Desde que asumió el cargo en 2013 después de la muerte de Chávez, Nicolás Maduro ha decretado 16 aumentos del salario mínimo. Pero el poder adquisitivo que ofrecen estas subidas se aniquilan tan pronto como la tinta se seca. Según la firma independiente de datos Ecoanalítica, en los últimos tres años la economía se ha contraído un 24,5%, en 2016 un 11% adicional.
“Los aumentos salariales empeoran la situación, porque si no se tiene en cuenta la productividad, sólo se genera más inflación”, explica el director de Ecoanalítica, Asdrúbal Oliveros. “Este año el poder adquisitivo de los venezolanos bajará un 40% más”.

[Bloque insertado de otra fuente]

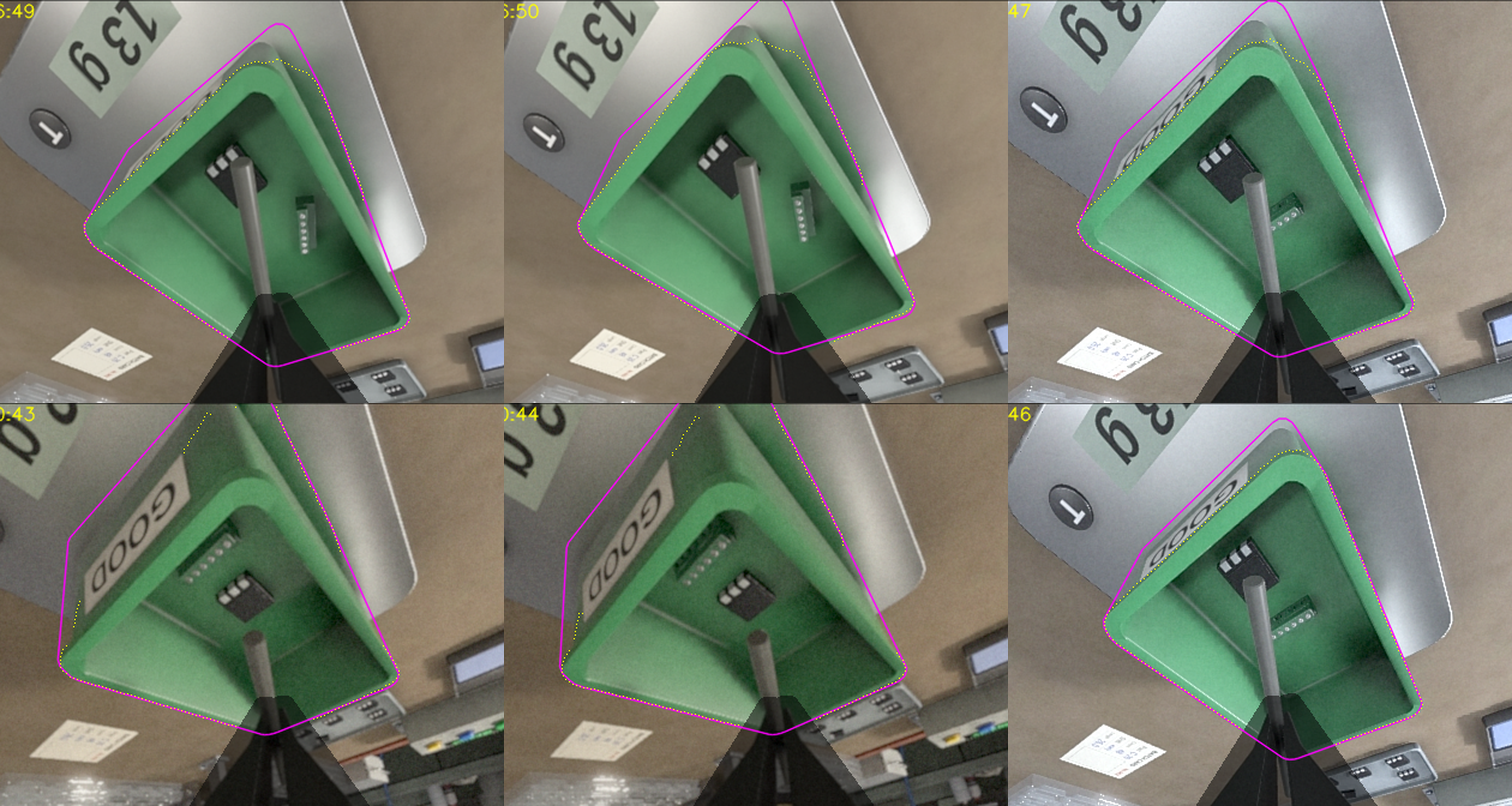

Cada día de trabajo Rangel se despierta a las cuatro de la madrugada para tomar dos autobuses que la llevan desde la favela en la que vive hasta la fábrica en la que trabaja. Cuando llega de regreso a las dos de la tarde, no tiene mucho que hacer. “No paso las tardes cocinando, porque no tengo carne para sazonar, ni verduras para cortar” confiesa Ana Margarita .
Enciende la televisión. “Me encanta ver a las Kardashians, porque puedo ver cómo vive la gente que tiene de todo”. Solo por esos momentos olvida cómo es su propia vida.